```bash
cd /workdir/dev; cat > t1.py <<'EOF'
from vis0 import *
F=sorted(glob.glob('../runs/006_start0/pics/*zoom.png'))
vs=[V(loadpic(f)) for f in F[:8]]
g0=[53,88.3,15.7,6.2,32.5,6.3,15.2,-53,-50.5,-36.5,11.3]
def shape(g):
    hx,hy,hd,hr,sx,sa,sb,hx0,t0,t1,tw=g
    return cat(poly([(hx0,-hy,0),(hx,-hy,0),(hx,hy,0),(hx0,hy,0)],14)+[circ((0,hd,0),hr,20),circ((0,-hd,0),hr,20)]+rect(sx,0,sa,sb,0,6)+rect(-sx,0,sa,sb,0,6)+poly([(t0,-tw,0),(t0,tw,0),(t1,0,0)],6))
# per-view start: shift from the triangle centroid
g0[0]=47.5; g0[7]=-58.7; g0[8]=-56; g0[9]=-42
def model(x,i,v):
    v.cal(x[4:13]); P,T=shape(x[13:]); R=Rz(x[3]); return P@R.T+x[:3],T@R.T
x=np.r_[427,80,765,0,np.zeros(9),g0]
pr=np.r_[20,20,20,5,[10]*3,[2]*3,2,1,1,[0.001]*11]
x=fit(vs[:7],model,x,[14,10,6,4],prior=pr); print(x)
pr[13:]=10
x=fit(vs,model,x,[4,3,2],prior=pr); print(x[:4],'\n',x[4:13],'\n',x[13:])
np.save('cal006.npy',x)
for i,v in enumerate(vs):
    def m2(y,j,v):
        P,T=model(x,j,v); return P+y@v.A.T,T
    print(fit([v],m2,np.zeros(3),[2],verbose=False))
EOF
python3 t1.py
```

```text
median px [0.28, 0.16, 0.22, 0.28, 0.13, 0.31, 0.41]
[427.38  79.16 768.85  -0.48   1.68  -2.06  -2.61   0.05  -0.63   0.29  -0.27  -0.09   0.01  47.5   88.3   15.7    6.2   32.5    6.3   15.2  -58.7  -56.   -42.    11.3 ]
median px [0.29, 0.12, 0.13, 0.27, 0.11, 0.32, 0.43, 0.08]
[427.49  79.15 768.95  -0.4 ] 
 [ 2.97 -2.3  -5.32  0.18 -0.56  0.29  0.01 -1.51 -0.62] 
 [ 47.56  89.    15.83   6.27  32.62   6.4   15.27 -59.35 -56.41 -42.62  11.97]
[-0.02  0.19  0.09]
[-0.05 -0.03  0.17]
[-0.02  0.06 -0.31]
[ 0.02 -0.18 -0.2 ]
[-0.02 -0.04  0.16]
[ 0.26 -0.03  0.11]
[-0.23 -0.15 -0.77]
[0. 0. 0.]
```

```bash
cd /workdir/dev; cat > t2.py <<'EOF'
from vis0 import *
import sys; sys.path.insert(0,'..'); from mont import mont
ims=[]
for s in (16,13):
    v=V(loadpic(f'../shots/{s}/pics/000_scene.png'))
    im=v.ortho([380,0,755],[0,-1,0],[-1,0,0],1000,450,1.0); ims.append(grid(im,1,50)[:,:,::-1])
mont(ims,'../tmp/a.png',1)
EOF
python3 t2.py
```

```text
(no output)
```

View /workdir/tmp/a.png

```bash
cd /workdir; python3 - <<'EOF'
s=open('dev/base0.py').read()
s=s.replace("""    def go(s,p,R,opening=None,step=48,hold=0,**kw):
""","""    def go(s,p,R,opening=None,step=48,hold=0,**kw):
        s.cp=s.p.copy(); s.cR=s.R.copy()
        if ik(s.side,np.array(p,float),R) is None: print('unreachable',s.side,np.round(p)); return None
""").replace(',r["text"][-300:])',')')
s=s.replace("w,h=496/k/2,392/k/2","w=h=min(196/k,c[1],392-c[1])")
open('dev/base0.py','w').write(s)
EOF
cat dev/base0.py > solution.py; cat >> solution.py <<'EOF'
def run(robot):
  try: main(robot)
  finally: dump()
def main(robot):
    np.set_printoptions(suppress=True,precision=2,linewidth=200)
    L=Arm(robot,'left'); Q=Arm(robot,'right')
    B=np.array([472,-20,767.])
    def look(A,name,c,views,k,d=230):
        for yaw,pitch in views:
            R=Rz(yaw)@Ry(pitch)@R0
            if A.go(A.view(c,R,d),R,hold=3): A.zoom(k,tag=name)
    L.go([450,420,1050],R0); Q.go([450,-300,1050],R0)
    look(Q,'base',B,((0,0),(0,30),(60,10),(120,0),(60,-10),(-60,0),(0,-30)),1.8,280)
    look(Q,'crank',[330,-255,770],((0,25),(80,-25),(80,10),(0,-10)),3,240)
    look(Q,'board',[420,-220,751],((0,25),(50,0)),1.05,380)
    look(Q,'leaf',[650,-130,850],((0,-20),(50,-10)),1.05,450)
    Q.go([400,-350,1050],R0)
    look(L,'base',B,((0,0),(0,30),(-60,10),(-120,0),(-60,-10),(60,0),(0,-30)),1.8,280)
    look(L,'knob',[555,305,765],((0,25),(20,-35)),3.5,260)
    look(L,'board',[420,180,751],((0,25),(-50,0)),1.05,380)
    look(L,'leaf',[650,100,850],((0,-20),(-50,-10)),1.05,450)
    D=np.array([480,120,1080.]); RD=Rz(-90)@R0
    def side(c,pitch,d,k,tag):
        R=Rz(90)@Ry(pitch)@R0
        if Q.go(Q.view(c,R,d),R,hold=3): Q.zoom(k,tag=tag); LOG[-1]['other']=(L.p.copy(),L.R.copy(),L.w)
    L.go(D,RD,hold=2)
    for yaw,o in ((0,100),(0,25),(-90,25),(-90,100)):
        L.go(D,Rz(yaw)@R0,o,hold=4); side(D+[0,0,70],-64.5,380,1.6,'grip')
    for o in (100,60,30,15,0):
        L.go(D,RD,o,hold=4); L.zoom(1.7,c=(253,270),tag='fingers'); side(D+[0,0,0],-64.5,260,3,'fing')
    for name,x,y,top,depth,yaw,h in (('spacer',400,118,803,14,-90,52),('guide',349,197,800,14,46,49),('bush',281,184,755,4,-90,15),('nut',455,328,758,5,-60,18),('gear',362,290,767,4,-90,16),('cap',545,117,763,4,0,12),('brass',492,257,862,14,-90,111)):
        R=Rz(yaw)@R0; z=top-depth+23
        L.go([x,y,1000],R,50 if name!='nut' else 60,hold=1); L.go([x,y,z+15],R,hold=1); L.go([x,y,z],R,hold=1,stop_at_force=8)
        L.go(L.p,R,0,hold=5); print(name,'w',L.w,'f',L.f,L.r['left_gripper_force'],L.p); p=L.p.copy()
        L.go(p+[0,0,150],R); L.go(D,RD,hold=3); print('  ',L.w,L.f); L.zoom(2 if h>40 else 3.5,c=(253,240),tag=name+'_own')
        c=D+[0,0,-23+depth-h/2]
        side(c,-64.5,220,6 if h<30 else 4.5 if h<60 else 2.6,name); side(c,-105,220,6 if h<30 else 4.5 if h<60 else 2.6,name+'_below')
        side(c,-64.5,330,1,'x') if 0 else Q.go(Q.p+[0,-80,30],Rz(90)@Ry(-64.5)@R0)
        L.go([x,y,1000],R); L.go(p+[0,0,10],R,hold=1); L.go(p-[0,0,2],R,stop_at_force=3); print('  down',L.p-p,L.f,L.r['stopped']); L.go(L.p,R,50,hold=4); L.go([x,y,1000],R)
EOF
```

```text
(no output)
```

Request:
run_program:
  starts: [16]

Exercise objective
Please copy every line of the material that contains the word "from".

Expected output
from vis0 import *
# per-view start: shift from the triangle centroid
from vis0 import *
import sys; sys.path.insert(0,'..'); from mont import mont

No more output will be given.